After stints in small markets, Ryder landed a job as the morning man on Wired 96.3 FM in Saskatoon, where one of his stunts went viral. He smoked salvia (a formerly legal hallucinogen that was sold in head shops) to prove a point about how dangerous the drug is. Salvia was so underground at the time, Ryder recalls, that he wouldn’t have done it at all over fear of just serving to introduce kids to it. Then Miley Cyrus lied about that time she smoked pot, and salvia was fair pop culture game.
“It only lasts for 10 minutes, but it is ridiculous,” Ryder says. “You go bananas. It’s that intense. I ended up smoking it on the air live to give a realistic depiction of what it does. And I look back at the video now and I think, damn, I wish I wasn’t high on salvia when I was trying to make an argument against salvia. I was messed up.” (You can see the video below.)

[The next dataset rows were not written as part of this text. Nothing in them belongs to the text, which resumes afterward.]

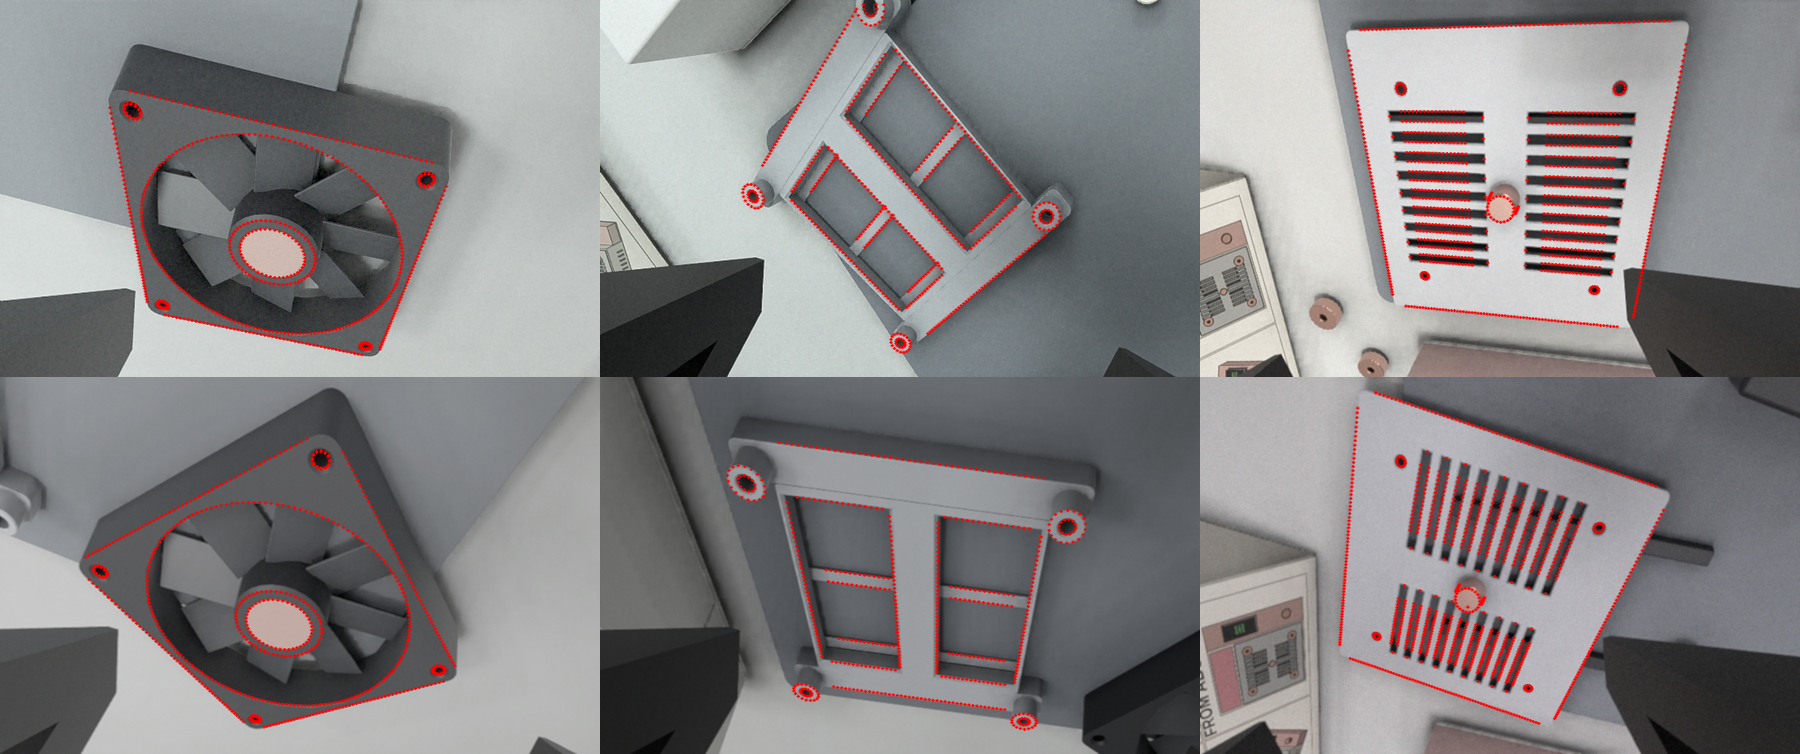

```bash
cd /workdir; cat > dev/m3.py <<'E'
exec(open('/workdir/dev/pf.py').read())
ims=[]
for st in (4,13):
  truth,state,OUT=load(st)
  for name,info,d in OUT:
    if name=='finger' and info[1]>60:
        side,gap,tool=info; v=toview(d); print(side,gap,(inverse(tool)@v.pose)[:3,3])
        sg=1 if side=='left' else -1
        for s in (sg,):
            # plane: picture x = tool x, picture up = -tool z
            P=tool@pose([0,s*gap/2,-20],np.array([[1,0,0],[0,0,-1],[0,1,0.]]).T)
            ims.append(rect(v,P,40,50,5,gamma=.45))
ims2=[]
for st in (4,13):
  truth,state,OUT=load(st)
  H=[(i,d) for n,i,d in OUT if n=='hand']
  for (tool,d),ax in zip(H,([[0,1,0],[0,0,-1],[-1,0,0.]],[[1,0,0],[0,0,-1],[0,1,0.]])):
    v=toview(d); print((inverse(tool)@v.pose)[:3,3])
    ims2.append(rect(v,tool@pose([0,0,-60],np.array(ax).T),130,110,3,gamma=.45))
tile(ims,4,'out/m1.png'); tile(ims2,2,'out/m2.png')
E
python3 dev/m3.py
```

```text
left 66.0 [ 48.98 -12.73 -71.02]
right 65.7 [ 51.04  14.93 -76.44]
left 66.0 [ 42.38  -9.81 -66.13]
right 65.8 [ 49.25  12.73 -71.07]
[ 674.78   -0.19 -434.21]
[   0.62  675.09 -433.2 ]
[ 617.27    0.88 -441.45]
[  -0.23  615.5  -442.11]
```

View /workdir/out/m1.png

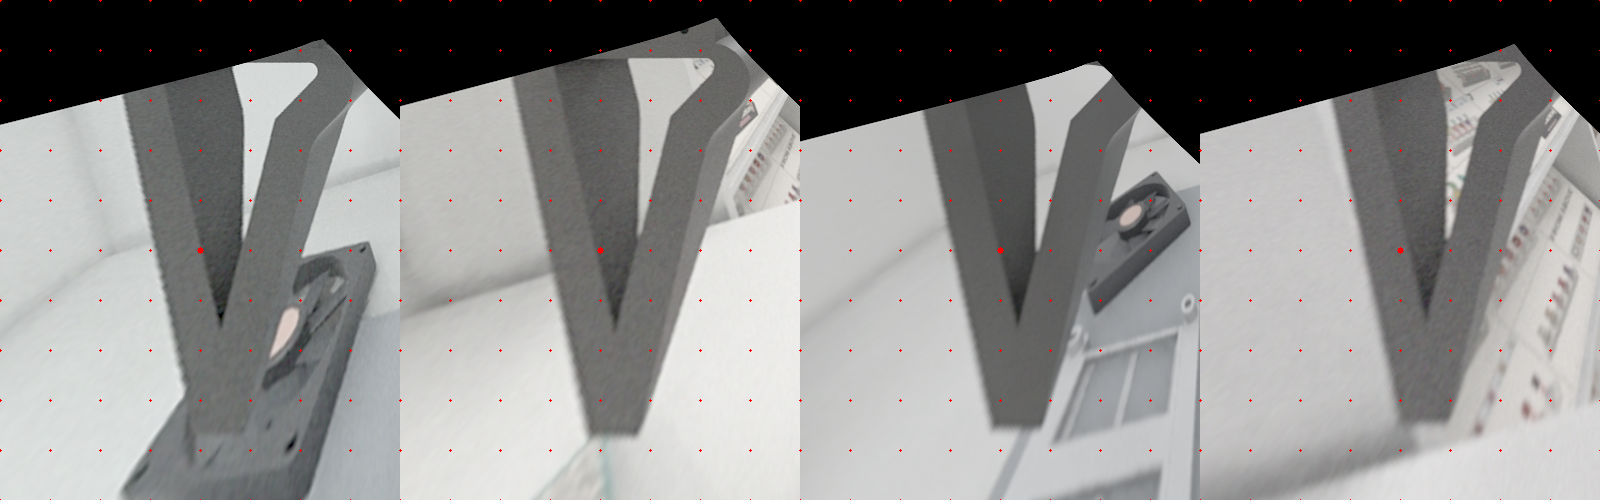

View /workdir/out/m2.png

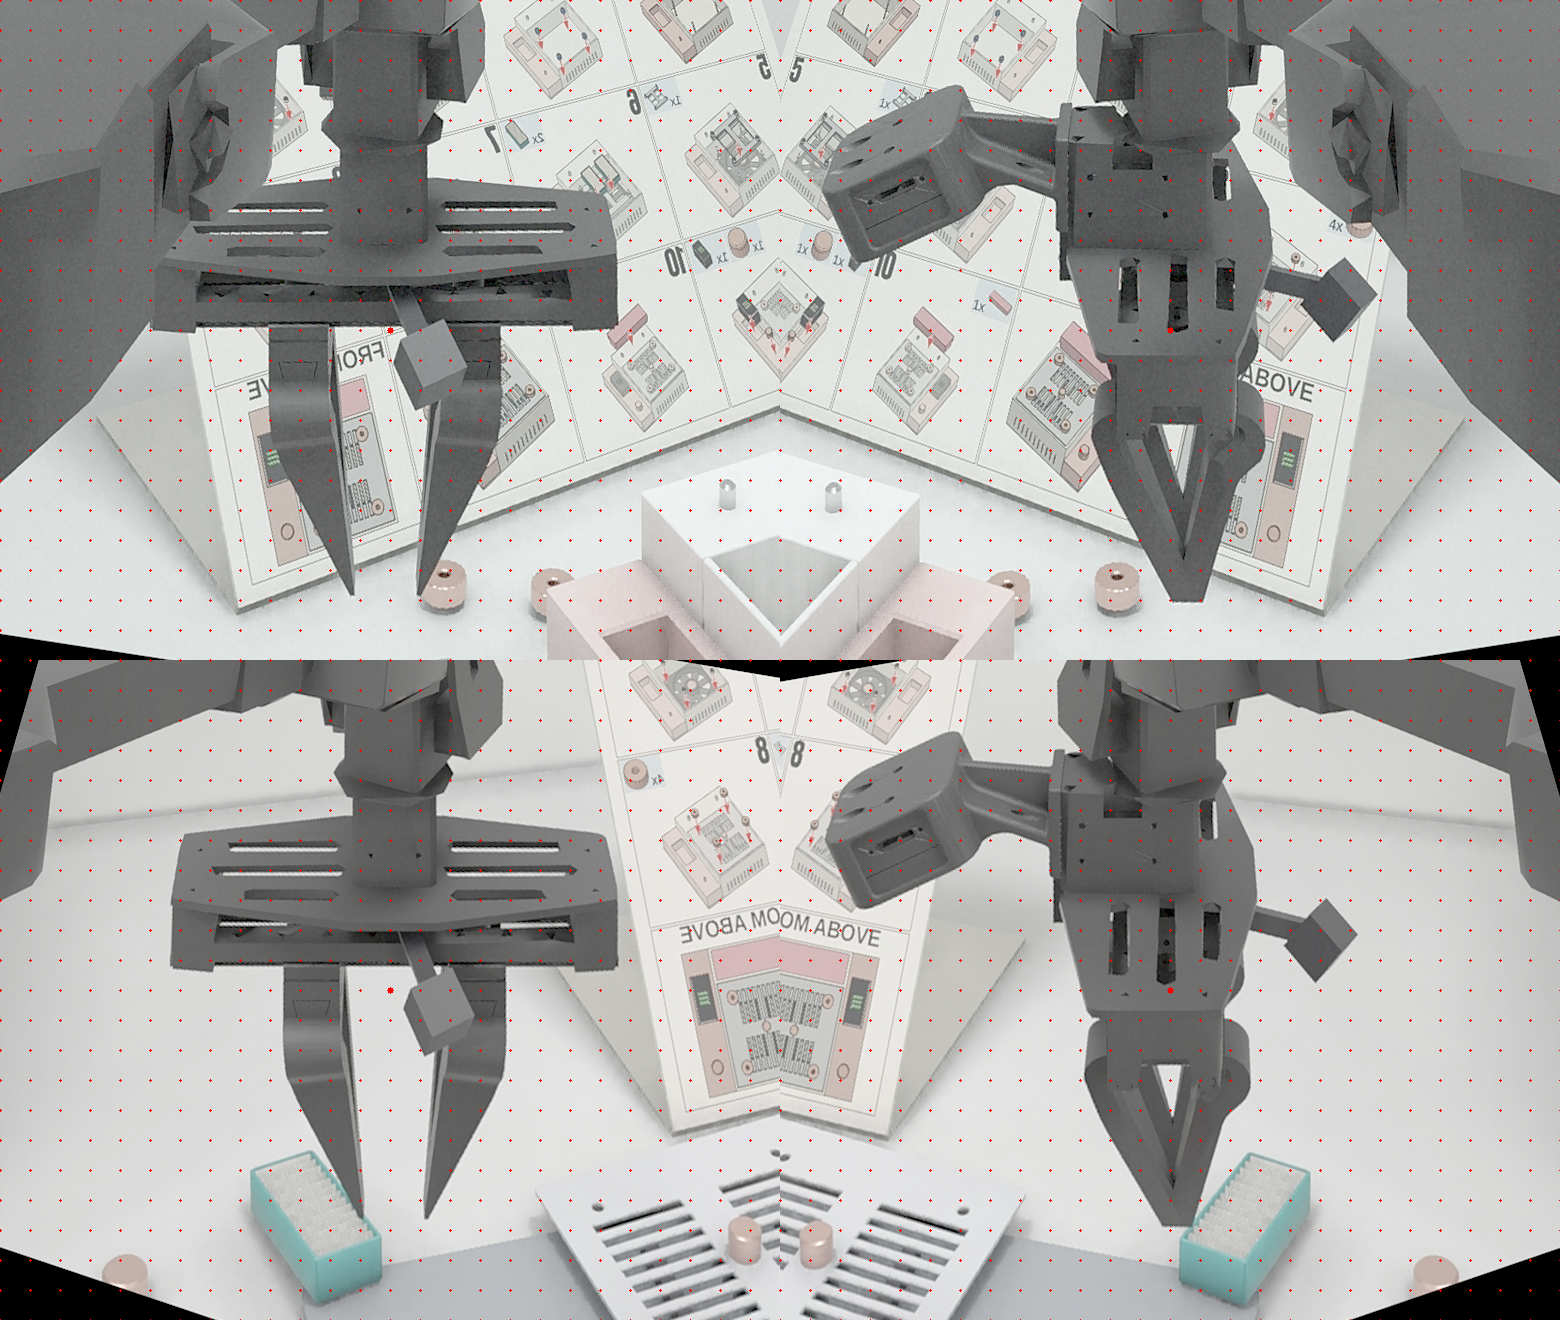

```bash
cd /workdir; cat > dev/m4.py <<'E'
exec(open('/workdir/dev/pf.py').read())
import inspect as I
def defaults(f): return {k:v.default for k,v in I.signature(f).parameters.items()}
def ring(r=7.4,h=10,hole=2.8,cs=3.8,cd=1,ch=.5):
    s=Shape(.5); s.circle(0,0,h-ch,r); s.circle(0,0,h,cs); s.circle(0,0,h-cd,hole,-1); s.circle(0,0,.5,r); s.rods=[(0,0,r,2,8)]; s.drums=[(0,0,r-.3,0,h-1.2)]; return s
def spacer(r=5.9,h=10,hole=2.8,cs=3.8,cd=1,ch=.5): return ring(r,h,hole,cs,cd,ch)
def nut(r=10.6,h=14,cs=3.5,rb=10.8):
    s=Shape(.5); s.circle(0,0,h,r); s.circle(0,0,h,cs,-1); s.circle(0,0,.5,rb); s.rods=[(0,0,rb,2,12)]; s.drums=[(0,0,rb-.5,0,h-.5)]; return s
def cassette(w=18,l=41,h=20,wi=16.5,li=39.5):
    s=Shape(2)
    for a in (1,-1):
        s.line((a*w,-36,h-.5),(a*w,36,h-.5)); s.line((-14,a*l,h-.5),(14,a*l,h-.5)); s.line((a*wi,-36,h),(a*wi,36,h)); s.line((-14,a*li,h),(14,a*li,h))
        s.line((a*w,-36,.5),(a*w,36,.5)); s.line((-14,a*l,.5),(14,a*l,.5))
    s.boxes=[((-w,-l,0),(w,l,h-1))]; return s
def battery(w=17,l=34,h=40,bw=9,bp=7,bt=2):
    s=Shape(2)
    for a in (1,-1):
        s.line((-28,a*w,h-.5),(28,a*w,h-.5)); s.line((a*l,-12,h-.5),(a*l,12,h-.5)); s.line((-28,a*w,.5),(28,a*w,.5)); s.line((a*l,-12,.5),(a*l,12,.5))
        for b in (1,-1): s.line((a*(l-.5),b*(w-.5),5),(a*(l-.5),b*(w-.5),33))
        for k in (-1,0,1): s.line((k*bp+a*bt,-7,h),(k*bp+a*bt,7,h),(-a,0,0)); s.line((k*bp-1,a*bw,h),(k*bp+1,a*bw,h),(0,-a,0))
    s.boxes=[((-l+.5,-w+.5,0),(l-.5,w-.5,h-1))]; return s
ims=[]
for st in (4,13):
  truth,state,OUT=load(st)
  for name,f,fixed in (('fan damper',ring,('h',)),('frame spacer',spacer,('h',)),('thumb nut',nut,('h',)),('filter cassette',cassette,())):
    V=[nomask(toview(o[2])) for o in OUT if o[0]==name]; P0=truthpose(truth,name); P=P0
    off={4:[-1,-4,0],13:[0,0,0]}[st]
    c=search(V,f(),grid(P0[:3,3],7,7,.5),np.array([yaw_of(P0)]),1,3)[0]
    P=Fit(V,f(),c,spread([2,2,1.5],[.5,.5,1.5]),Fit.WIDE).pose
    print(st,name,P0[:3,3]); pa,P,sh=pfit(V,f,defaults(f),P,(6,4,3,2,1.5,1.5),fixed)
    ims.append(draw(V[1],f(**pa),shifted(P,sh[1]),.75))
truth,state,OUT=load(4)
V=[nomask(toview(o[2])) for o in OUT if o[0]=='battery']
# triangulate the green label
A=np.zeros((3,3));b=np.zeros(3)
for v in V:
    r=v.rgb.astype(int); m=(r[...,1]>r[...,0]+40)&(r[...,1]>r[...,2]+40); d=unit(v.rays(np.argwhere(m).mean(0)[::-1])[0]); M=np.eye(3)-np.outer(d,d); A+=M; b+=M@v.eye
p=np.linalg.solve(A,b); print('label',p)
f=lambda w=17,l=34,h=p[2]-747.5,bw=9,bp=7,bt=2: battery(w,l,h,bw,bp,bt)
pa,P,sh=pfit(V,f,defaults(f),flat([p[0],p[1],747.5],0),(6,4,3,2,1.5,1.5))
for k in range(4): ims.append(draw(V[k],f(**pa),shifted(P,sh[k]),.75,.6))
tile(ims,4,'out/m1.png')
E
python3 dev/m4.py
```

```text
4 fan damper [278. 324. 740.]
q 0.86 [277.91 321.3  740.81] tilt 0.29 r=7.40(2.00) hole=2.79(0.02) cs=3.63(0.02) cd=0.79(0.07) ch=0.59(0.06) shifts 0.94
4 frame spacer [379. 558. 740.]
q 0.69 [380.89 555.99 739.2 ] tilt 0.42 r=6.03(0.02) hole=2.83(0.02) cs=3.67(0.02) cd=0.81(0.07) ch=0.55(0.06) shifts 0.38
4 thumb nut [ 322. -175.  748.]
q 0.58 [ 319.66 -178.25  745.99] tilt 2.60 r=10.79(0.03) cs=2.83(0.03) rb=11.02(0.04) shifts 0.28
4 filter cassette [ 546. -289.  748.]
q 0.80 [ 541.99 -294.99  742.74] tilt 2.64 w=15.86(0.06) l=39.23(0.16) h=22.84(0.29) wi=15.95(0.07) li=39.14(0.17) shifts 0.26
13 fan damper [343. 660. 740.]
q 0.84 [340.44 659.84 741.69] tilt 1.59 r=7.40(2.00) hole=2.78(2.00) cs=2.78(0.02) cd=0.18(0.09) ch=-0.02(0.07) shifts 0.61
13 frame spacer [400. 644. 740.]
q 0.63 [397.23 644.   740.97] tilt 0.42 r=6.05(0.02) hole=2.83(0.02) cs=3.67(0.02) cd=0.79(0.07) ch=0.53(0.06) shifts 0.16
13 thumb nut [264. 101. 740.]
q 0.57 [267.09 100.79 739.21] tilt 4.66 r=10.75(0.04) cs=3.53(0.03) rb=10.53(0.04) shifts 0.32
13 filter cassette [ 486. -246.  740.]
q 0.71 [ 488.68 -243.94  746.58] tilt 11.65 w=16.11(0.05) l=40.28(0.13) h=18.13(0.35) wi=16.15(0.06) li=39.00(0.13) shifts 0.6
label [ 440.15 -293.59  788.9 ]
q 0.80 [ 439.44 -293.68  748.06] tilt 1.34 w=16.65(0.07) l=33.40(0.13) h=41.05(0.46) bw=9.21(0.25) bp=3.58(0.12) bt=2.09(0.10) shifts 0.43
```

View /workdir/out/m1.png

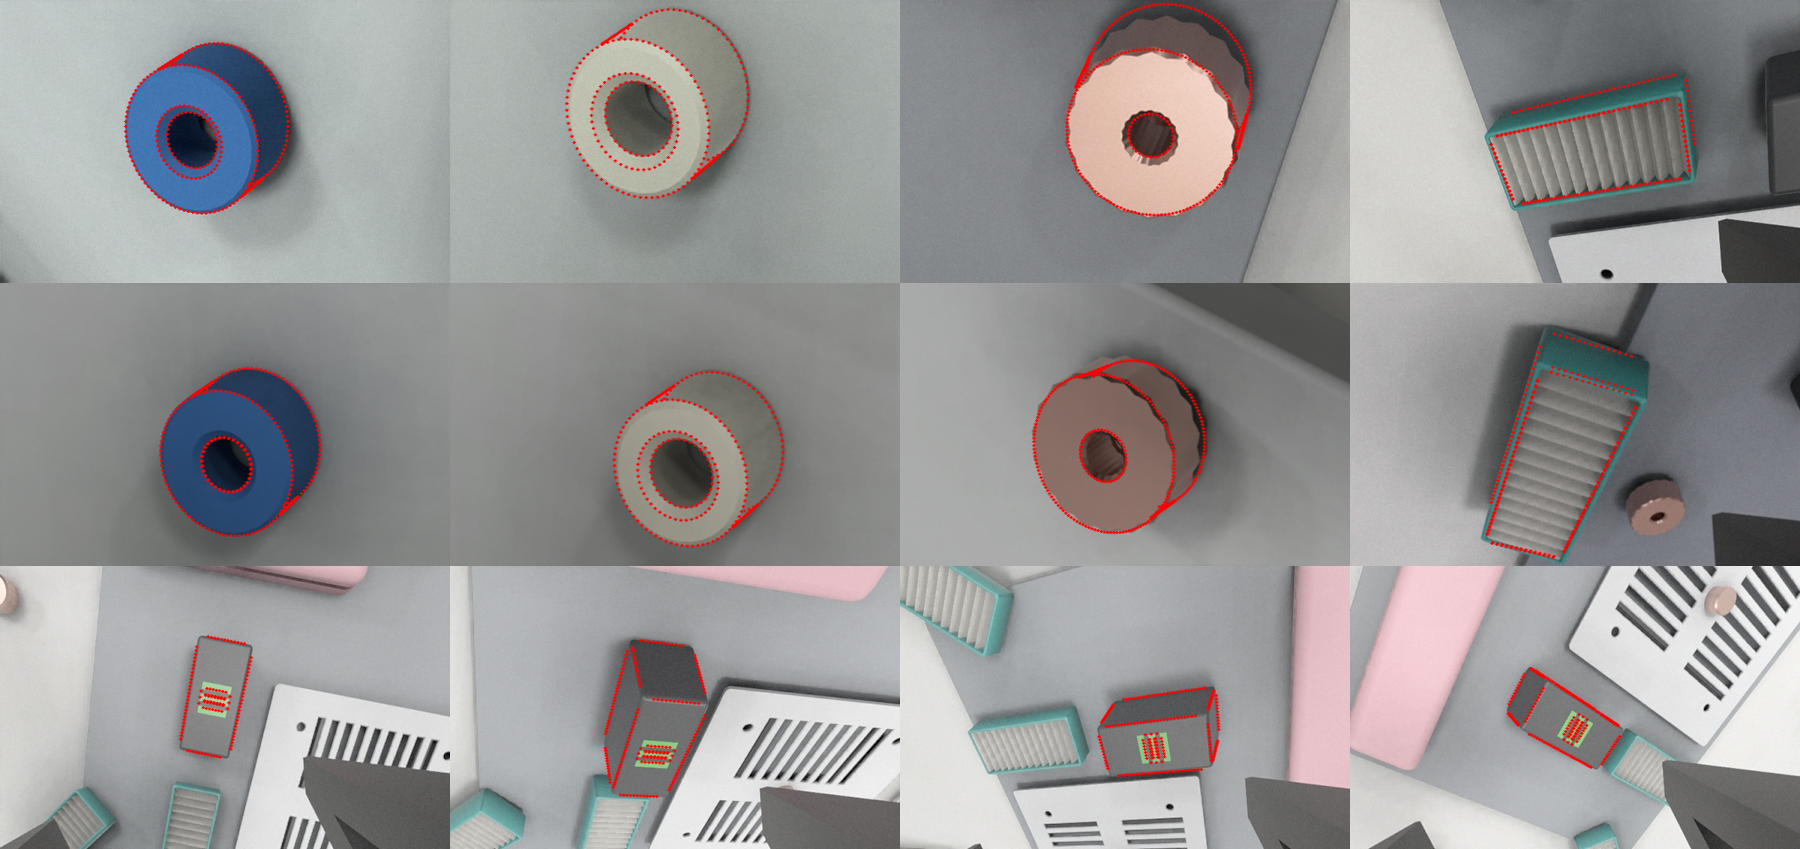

The story got picked up by national TV in Canada, and by Jimmy Fallon and Perez Hilton in the US. That was also the year Ryder won the Young Broadcaster of the Year award at Canadian Music Week. Program directors across Canada started to take notice. He got a job as the morning guy at a new station in Vancouver – where uptight West Coast audiences weren’t ready for his brand of irreverent radio – and then a year and a half ago landed at Hot 107 in Edmonton, where listeners seemed to be more receptive.
“I think people have a thick skin here,” he says. “I love it here. You can get away with saying things that piques people’s interests and questions their sensitivities, but I think people in Edmonton know how to take a joke.”
Evidence is in his favour. While Hot 107 sits almost dead last in the crucial (but fatally flawed) PPM ratings, Ryder in the Morning has pulled ahead of the Bounce’s morning show with the 12-plus demographic (according to Ryder), and is “catching up” to the mighty Pepper and Dylan at Virgin Radio. Aside from the ladies, he says he’s popular among males aged 30-40 – and they can’t all be tuning in to listen to Katy Perry.